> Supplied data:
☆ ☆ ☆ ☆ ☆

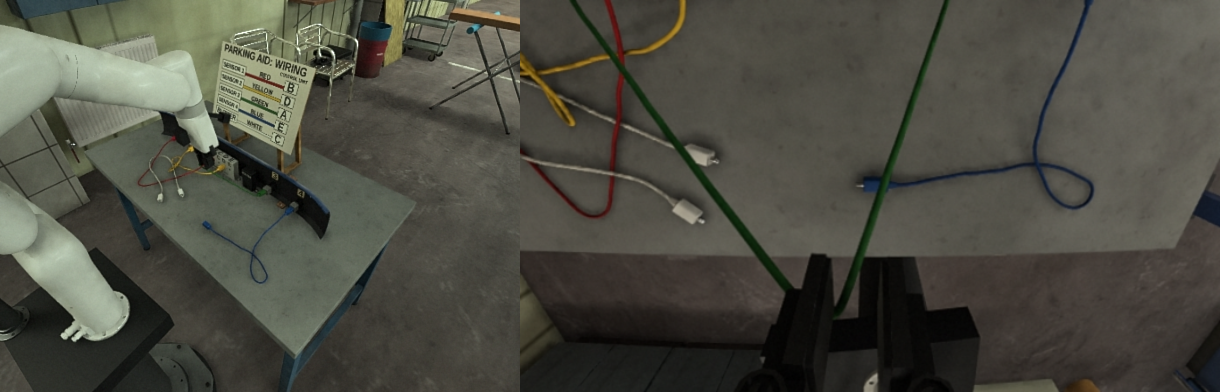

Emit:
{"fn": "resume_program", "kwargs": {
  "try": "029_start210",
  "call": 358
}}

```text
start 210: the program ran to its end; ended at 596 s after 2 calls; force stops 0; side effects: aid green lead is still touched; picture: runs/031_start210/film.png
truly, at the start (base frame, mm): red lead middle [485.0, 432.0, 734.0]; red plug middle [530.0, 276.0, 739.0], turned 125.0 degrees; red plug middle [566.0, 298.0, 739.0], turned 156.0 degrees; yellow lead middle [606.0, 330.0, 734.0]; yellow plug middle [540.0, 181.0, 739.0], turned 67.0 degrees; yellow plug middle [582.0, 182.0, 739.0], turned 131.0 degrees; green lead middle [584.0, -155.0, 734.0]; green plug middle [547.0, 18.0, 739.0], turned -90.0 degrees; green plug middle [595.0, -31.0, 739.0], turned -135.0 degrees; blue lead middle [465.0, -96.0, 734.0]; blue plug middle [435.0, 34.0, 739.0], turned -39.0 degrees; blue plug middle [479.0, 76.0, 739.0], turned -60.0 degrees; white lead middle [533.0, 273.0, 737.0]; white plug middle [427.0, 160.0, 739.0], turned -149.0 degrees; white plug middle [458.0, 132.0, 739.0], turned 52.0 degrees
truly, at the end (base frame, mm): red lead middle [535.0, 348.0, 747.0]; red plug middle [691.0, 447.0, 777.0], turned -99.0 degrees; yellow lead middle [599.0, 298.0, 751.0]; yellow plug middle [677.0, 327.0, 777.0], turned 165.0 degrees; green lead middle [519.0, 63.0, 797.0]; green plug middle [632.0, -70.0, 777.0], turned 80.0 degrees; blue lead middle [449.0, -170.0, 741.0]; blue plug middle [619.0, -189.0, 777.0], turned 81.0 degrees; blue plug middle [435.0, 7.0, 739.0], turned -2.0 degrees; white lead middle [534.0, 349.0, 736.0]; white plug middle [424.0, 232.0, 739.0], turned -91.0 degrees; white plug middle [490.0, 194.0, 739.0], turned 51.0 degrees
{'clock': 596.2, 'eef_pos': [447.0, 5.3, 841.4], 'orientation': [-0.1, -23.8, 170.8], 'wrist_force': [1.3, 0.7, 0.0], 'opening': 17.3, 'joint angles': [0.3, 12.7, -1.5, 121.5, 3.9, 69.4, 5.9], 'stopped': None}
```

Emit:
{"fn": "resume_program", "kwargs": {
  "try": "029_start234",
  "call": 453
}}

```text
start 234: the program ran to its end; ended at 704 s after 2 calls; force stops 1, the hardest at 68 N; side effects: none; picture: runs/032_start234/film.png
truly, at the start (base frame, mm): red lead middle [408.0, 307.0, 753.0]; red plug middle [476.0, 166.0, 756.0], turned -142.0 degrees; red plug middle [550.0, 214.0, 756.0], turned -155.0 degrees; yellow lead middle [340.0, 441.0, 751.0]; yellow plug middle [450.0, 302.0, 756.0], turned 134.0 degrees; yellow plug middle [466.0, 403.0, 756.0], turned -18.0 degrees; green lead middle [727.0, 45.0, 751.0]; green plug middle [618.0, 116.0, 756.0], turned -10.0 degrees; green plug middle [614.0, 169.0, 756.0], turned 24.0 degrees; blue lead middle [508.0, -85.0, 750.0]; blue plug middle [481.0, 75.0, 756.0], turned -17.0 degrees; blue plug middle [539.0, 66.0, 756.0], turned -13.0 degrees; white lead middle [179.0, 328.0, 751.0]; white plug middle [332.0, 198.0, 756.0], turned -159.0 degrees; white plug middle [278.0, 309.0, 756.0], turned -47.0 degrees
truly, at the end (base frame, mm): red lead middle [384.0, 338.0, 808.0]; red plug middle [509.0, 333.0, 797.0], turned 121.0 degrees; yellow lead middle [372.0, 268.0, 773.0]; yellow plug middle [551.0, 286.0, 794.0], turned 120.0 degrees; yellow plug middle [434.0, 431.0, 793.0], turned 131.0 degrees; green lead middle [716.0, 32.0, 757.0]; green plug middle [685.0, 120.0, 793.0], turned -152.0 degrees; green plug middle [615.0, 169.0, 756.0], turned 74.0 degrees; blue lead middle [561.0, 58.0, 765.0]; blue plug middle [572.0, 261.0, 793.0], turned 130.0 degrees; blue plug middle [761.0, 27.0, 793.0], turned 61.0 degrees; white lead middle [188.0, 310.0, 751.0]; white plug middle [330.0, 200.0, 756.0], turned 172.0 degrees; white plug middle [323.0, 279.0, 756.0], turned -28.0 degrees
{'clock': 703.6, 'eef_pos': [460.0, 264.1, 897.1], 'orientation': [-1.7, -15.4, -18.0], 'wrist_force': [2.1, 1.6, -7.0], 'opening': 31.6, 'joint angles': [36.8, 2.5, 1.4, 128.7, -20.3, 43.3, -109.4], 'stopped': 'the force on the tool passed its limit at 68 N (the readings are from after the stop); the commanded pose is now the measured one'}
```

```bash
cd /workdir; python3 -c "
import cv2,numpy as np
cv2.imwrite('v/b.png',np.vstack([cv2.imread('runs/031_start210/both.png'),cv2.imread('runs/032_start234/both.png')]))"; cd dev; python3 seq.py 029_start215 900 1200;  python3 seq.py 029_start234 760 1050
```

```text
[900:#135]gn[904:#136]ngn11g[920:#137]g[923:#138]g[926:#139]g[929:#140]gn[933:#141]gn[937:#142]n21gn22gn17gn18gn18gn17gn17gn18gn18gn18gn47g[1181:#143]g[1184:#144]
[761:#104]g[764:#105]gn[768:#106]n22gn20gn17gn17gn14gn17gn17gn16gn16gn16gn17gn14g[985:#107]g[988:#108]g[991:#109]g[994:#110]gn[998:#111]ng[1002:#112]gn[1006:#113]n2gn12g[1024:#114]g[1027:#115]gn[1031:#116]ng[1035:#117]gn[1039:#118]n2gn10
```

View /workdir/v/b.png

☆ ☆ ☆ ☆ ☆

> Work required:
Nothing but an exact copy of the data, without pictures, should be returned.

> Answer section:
Emit:
{"fn": "resume_program", "kwargs": {
  "try": "029_start210",
  "call": 358
}}

```text
start 210: the program ran to its end; ended at 596 s after 2 calls; force stops 0; side effects: aid green lead is still touched; picture: runs/031_start210/film.png
truly, at the start (base frame, mm): red lead middle [485.0, 432.0, 734.0]; red plug middle [530.0, 276.0, 739.0], turned 125.0 degrees; red plug middle [566.0, 298.0, 739.0], turned 156.0 degrees; yellow lead middle [606.0, 330.0, 734.0]; yellow plug middle [540.0, 181.0, 739.0], turned 67.0 degrees; yellow plug middle [582.0, 182.0, 739.0], turned 131.0 degrees; green lead middle [584.0, -155.0, 734.0]; green plug middle [547.0, 18.0, 739.0], turned -90.0 degrees; green plug middle [595.0, -31.0, 739.0], turned -135.0 degrees; blue lead middle [465.0, -96.0, 734.0]; blue plug middle [435.0, 34.0, 739.0], turned -39.0 degrees; blue plug middle [479.0, 76.0, 739.0], turned -60.0 degrees; white lead middle [533.0, 273.0, 737.0]; white plug middle [427.0, 160.0, 739.0], turned -149.0 degrees; white plug middle [458.0, 132.0, 739.0], turned 52.0 degrees
truly, at the end (base frame, mm): red lead middle [535.0, 348.0, 747.0]; red plug middle [691.0, 447.0, 777.0], turned -99.0 degrees; yellow lead middle [599.0, 298.0, 751.0]; yellow plug middle [677.0, 327.0, 777.0], turned 165.0 degrees; green lead middle [519.0, 63.0, 797.0]; green plug middle [632.0, -70.0, 777.0], turned 80.0 degrees; blue lead middle [449.0, -170.0, 741.0]; blue plug middle [619.0, -189.0, 777.0], turned 81.0 degrees; blue plug middle [435.0, 7.0, 739.0], turned -2.0 degrees; white lead middle [534.0, 349.0, 736.0]; white plug middle [424.0, 232.0, 739.0], turned -91.0 degrees; white plug middle [490.0, 194.0, 739.0], turned 51.0 degrees
{'clock': 596.2, 'eef_pos': [447.0, 5.3, 841.4], 'orientation': [-0.1, -23.8, 170.8], 'wrist_force': [1.3, 0.7, 0.0], 'opening': 17.3, 'joint angles': [0.3, 12.7, -1.5, 121.5, 3.9, 69.4, 5.9], 'stopped': None}
```

Emit:
{"fn": "resume_program", "kwargs": {
  "try": "029_start234",
  "call": 453
}}

```text
start 234: the program ran to its end; ended at 704 s after 2 calls; force stops 1, the hardest at 68 N; side effects: none; picture: runs/032_start234/film.png
truly, at the start (base frame, mm): red lead middle [408.0, 307.0, 753.0]; red plug middle [476.0, 166.0, 756.0], turned -142.0 degrees; red plug middle [550.0, 214.0, 756.0], turned -155.0 degrees; yellow lead middle [340.0, 441.0, 751.0]; yellow plug middle [450.0, 302.0, 756.0], turned 134.0 degrees; yellow plug middle [466.0, 403.0, 756.0], turned -18.0 degrees; green lead middle [727.0, 45.0, 751.0]; green plug middle [618.0, 116.0, 756.0], turned -10.0 degrees; green plug middle [614.0, 169.0, 756.0], turned 24.0 degrees; blue lead middle [508.0, -85.0, 750.0]; blue plug middle [481.0, 75.0, 756.0], turned -17.0 degrees; blue plug middle [539.0, 66.0, 756.0], turned -13.0 degrees; white lead middle [179.0, 328.0, 751.0]; white plug middle [332.0, 198.0, 756.0], turned -159.0 degrees; white plug middle [278.0, 309.0, 756.0], turned -47.0 degrees
truly, at the end (base frame, mm): red lead middle [384.0, 338.0, 808.0]; red plug middle [509.0, 333.0, 797.0], turned 121.0 degrees; yellow lead middle [372.0, 268.0, 773.0]; yellow plug middle [551.0, 286.0, 794.0], turned 120.0 degrees; yellow plug middle [434.0, 431.0, 793.0], turned 131.0 degrees; green lead middle [716.0, 32.0, 757.0]; green plug middle [685.0, 120.0, 793.0], turned -152.0 degrees; green plug middle [615.0, 169.0, 756.0], turned 74.0 degrees; blue lead middle [561.0, 58.0, 765.0]; blue plug middle [572.0, 261.0, 793.0], turned 130.0 degrees; blue plug middle [761.0, 27.0, 793.0], turned 61.0 degrees; white lead middle [188.0, 310.0, 751.0]; white plug middle [330.0, 200.0, 756.0], turned 172.0 degrees; white plug middle [323.0, 279.0, 756.0], turned -28.0 degrees
{'clock': 703.6, 'eef_pos': [460.0, 264.1, 897.1], 'orientation': [-1.7, -15.4, -18.0], 'wrist_force': [2.1, 1.6, -7.0], 'opening': 31.6, 'joint angles': [36.8, 2.5, 1.4, 128.7, -20.3, 43.3, -109.4], 'stopped': 'the force on the tool passed its limit at 68 N (the readings are from after the stop); the commanded pose is now the measured one'}
```

```bash
cd /workdir; python3 -c "
import cv2,numpy as np
cv2.imwrite('v/b.png',np.vstack([cv2.imread('runs/031_start210/both.png'),cv2.imread('runs/032_start234/both.png')]))"; cd dev; python3 seq.py 029_start215 900 1200;  python3 seq.py 029_start234 760 1050
```

```text
[900:#135]gn[904:#136]ngn11g[920:#137]g[923:#138]g[926:#139]g[929:#140]gn[933:#141]gn[937:#142]n21gn22gn17gn18gn18gn17gn17gn18gn18gn18gn47g[1181:#143]g[1184:#144]
[761:#104]g[764:#105]gn[768:#106]n22gn20gn17gn17gn14gn17gn17gn16gn16gn16gn17gn14g[985:#107]g[988:#108]g[991:#109]g[994:#110]gn[998:#111]ng[1002:#112]gn[1006:#113]n2gn12g[1024:#114]g[1027:#115]gn[1031:#116]ng[1035:#117]gn[1039:#118]n2gn10
```

View /workdir/v/b.png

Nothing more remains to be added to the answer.